Installez-vous dans un bistrot avec de quoi écrire. Écoutez les confidences d’amis accoudés au zinc, le monde refait à demi-mot, les regrets touillés dans la mousse d’un café crème. C’est vivant, âpre, parfois irrésistible. Jean-Marie Gourio en a d’ailleurs tiré ses Brèves de comptoir, ces fulgurances verbales saisies entre deux verres qui s’entrechoquent. Un nectar intellectuel apte à stimuler notre imaginaire de dialoguiste. Sauf que…
Pourquoi les conversations réelles ne créent pas un bon dialogue
Sauf que ces fragments ne sont pas des dialogues. Ils pétillent dans l’instant présent et n’existent que par eux-mêmes. Mis bout à bout, ils sont dépourvus d’intention, de rythme, de progression dramatique. Autrement dit : savoureux à entendre… mais presque jamais exploitables à l’écrit. Alors observez, écoutez, imprégnez-vous. Puis refermez votre carnet Moleskine. Le vrai travail du dialogue commence quand la vie brute devient matière littéraire — pas avant. On se délectera néanmoins de ces perles :
« Selon les derniers sondages, 47% des statistiques sont fausses. »
Brèves de comptoir (1988) – Jean-Marie Gourio – Éditions J’ai lu.
« Il est con comme un iceberg, trois fois plus con que ce qu’on voit ! »
Brèves de comptoir (1988) – Jean-Marie Gourio – Éditions J’ai lu.
« Des ampoules qui marchent pendant dix ans ? C’est bien, mais c’est la fin de l’escabeau. »
Brèves de comptoir (1980-1990) – Jean-Marie Gourio – Éditions J’ai lu/Pocket.
« Ils ont écrit « connard » sur sa boîte aux lettres, et le pire, c’est qu’il continue à recevoir du courrier ! »
Brèves de comptoir (1988 ou L’anniversaire !, 2008) – Pocket.
Comment un dialogue rend un personnage vivant
Outre l’impulsion narrative qu’ils donnent au récit, les dialogues définissent vos personnages avec plus d’efficacité que des descriptions parfois trop convenues, voire barbantes – et vite oubliées. Une réplique cinglante, un murmure comme discret écho d’un non-dit, un mot s’effaçant dans une hésitation marquent autrement l’esprit. Cela en dit long sur la personnalité de vos protagonistes, leurs émotions et leur manière de penser. Dès qu’un personnage ouvre la bouche, il doit s’animer à travers des particularités de langage lui donnant un contour psychologique reconnaissable.
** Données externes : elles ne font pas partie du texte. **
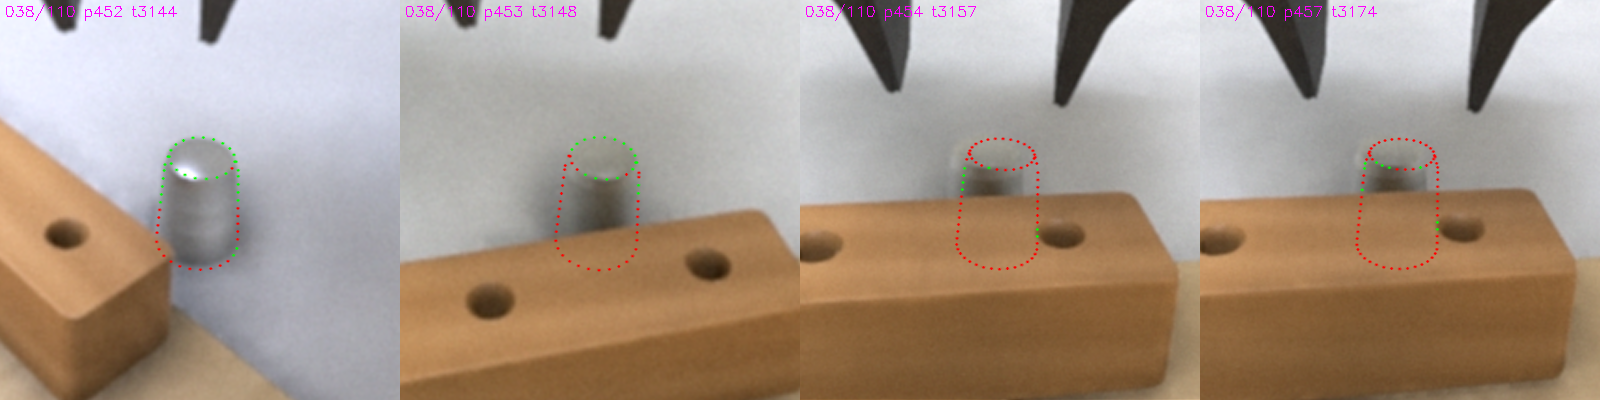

Évitez les dialogues artificiels ou surchargés
Certains dialogues croulent sous le verbiage. Explicatifs à l’excès, délayant le message dans un discours désorganisé, ils étouffent le personnage et ralentissent le récit. Un dialogue est une respiration littéraire : accordez-lui suffisamment de souffle. Votre lecteur doit intégrer des informations essentielles sans effort, pas effectuer un tri dans ce que l’auteur n’a pas su gérer. Jouez avec les sous-entendus, les paroles maladroites trahissant l’embarras, la complicité naturelle née d’un échange. Ces nuances donnent de la crédibilité à vos scènes et les rendent plus vivantes sans jamais alourdir la narration.
L’équipement
Un arc narratif affirmé, des interactions soigneusement orchestrées et des dialogues vivants… votre équipement du parfait aventurier littéraire, ainsi complété, est désormais bien fourni. De quoi s’engager avec confiance dans un récit en sachant quels sentiers hasardeux éviter et quels raccourcis emprunter afin d’atteindre votre objectif sans plus perdre de temps. Et n’oubliez pas : le meilleur moment pour écrire, c’est tout de suite.